What do regulators say about screening tools?
The U.S. Office of Foreign Assets Control (OFAC) has been clear that it expects companies using sanctions screening software to use that technology properly. OFAC published guidance in 2018 explaining what it wants to see in effective sanctions compliance programs, and devoted an entire section to talking about how sanctions screening can go wrong. Some of the more common problems:
- Failing to screen against the most recently updated sanctions watch lists;
- Failing to include relevant identifiers, such as SWIFT business identifier codes for financial transactions;
- Overlooking alternative spellings for names or prohibited countries (such as “Habana” instead of “Havana” or “Smyth” instead of “Smith”).
Moreover, OFAC has taken enforcement actions against companies for fumbling their sanctions screening efforts. For example, in 2018 OFAC fined a Virginia electronics company for failing to catch that one of its subsidiaries was selling goods to sanctioned businesses in Russia. The Virginia company screened its customer, Almaz Antey Telecommunications, which came back clear; but the customer’s parent company, Almaz-Antey, was on U.S. sanctions.
The error: the Virginia company had only screened for matches of full names, not partial names. So it missed “Almaz-Antey” — a mistake that cost the company $87,500.
How should my screening effort work?
Every business will need to find its own path to effective sanctions screening, depending on your industry, customer base, and business processes. That said, a few best principles will always apply to all businesses trying to get your sanctions compliance program into good shape.
Visibility into third-party risk matters. You cannot screen your customers and third parties against sanctions lists if you don’t know who your third parties are. Compliance teams must have visibility into procurement, accounts payable, and sales functions to see all the third parties in your company’s orbit; and then feed those names into your screening tool.

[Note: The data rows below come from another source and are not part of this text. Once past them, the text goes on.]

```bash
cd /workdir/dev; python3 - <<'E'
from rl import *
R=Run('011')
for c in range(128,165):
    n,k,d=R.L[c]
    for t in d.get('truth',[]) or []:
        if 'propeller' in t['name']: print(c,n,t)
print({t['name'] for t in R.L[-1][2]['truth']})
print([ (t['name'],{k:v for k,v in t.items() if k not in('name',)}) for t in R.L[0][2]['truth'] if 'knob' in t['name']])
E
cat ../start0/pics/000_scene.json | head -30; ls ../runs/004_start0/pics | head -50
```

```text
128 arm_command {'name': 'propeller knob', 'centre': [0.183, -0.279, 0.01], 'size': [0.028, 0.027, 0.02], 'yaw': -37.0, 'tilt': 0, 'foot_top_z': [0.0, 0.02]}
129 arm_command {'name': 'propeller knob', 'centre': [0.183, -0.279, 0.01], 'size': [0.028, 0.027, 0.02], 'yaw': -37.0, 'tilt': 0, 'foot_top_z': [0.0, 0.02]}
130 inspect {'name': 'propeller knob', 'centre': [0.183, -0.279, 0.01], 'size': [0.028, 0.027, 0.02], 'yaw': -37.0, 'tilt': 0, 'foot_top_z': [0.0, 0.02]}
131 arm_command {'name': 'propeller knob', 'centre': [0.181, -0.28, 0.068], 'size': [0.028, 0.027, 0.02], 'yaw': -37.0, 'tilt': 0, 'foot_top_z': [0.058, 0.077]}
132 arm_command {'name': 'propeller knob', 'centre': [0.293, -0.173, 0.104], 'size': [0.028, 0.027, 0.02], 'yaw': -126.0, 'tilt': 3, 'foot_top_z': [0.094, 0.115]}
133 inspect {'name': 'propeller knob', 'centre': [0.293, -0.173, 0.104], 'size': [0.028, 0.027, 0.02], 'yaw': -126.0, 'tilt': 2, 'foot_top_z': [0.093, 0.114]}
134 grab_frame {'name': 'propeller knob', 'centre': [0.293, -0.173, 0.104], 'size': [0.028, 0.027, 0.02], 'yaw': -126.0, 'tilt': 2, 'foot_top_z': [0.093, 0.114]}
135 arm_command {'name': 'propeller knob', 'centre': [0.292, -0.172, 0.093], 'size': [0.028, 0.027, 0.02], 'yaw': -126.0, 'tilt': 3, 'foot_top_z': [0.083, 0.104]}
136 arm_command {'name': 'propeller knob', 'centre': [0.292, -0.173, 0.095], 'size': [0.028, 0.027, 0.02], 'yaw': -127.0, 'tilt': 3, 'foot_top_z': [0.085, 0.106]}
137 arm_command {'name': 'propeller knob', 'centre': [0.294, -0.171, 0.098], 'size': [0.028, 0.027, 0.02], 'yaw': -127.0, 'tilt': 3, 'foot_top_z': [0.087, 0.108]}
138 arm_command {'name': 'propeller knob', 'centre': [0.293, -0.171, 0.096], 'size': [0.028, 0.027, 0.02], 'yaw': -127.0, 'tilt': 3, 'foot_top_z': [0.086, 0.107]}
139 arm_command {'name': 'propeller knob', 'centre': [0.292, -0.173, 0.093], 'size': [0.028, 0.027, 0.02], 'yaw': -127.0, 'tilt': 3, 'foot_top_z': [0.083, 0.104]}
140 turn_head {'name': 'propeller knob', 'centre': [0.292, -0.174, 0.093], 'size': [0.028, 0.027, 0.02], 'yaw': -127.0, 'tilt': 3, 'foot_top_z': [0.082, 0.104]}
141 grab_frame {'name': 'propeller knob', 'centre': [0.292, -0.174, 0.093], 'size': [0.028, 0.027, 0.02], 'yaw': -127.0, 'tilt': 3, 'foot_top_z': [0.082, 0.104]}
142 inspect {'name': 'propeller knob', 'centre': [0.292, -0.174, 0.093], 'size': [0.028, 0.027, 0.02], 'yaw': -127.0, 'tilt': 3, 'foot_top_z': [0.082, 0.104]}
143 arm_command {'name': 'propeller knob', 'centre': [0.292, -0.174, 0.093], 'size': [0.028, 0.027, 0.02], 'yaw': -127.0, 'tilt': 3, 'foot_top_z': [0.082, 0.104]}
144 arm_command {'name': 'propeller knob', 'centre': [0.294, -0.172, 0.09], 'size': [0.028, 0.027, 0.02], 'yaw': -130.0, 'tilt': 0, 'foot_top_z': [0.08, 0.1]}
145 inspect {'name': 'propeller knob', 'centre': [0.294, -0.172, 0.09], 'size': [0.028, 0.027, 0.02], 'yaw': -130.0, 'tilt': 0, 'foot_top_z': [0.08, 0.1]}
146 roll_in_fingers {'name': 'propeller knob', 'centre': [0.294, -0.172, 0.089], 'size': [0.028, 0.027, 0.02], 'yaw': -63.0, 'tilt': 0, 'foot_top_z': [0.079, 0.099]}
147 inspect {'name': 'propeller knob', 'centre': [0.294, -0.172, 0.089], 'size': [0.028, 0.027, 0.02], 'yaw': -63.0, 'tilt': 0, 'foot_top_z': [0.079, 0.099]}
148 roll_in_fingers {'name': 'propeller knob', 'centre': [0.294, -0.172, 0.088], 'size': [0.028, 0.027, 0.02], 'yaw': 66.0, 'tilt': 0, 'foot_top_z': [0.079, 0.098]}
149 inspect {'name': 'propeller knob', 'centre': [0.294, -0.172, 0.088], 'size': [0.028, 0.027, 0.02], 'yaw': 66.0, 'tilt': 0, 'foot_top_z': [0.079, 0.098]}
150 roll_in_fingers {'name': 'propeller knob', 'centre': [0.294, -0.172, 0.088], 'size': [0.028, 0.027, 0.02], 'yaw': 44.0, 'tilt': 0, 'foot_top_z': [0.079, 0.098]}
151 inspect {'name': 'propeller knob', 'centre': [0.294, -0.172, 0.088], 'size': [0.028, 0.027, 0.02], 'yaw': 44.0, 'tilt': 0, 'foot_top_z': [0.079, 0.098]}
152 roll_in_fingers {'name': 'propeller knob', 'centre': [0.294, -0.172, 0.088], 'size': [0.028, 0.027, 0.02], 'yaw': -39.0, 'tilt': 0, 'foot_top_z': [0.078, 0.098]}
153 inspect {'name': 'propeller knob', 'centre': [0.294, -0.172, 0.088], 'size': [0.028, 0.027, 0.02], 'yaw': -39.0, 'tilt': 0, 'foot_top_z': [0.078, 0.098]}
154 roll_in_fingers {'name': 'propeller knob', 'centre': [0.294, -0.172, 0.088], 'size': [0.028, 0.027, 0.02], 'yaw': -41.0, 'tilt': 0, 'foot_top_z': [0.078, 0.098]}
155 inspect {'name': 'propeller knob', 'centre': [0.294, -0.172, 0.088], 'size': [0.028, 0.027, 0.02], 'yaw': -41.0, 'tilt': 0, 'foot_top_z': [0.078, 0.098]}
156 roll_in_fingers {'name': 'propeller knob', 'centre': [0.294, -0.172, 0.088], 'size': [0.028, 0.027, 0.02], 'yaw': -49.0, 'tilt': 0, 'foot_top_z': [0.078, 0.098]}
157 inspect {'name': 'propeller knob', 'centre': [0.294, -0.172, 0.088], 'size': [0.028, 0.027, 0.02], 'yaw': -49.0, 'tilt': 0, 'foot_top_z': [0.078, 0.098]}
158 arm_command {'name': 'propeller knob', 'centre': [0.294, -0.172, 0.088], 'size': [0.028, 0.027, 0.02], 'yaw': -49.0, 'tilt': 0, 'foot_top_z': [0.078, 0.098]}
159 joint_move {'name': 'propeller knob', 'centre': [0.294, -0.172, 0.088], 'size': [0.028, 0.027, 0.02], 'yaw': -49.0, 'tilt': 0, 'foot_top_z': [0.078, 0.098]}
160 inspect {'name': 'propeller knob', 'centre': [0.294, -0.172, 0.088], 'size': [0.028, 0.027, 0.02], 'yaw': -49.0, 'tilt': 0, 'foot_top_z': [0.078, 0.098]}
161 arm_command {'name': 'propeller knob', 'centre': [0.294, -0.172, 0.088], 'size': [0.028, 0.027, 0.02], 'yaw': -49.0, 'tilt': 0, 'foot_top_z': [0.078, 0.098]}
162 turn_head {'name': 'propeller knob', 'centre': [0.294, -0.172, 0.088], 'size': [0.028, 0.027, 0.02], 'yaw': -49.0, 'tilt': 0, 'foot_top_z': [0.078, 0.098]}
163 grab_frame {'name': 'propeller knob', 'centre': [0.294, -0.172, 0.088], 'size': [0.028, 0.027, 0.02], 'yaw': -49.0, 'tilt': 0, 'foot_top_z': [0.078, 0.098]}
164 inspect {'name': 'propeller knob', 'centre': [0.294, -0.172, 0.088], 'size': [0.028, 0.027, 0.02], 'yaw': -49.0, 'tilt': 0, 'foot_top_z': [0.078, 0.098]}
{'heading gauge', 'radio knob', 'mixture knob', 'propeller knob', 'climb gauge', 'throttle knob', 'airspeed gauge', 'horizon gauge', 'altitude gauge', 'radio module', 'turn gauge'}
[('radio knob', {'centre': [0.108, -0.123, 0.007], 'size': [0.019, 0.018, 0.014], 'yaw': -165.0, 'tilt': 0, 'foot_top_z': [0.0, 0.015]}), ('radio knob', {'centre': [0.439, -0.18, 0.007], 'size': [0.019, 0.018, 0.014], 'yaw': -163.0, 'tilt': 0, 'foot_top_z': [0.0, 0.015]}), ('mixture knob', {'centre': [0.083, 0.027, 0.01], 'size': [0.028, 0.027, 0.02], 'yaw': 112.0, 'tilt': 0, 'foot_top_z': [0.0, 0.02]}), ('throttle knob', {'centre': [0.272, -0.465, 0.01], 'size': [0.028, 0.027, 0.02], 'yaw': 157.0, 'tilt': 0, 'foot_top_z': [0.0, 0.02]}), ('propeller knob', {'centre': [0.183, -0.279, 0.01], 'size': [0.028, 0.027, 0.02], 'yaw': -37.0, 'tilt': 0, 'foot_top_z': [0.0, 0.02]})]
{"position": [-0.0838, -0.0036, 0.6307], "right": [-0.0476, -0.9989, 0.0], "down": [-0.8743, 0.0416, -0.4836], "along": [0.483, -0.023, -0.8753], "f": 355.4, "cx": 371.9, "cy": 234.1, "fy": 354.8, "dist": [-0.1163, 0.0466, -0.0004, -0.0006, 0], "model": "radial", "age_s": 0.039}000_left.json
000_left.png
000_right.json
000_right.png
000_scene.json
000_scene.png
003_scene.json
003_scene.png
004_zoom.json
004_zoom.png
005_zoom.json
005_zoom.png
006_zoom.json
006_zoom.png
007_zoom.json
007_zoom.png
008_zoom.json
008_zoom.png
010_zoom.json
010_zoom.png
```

Your screening technology matters. Find a reliable, reputable screening partner. Confirm that the vendor can search multiple name spellings (especially important for names translated from languages that don’t use the Roman alphabet). Confirm that it can screen fields related to international wire transfers, such as SWIFT banking codes. Test the vendor’s screening technology for accuracy and configuration.
For example, just last week the U.S. Securities and Exchange Commission fined Wells Fargo $7 million for anti-money laundering failures, where the bank failed to cross-reference country codes used on a money-laundering watchlist with the country codes used to process wire transfers. The bank hadn’t configured and tested its screening technology properly.
Tie your screening to other due diligence efforts. Effective sanctions compliance goes beyond screening; it should be part of a larger due diligence effort that helps your company to avoid doing business with unsavory third parties. For example, your company should perform due diligence on all customers to see whether they serve on the boards of sanctioned businesses. You should design customer in-take procedures so that employees ask such questions of sales prospects (even knowing that sanctioned persons will probably lie about it).
In short, screening is one part of a larger process of third-party risk management that every business should develop.
Don’t perform sanctions screening in a vacuum, simply because regulators require it; screening should fit within the larger goals of managing the risks that third parties pose to your company and running an ethical business. The benefits — financial, operational, legal, reputational — will be well worth the costs.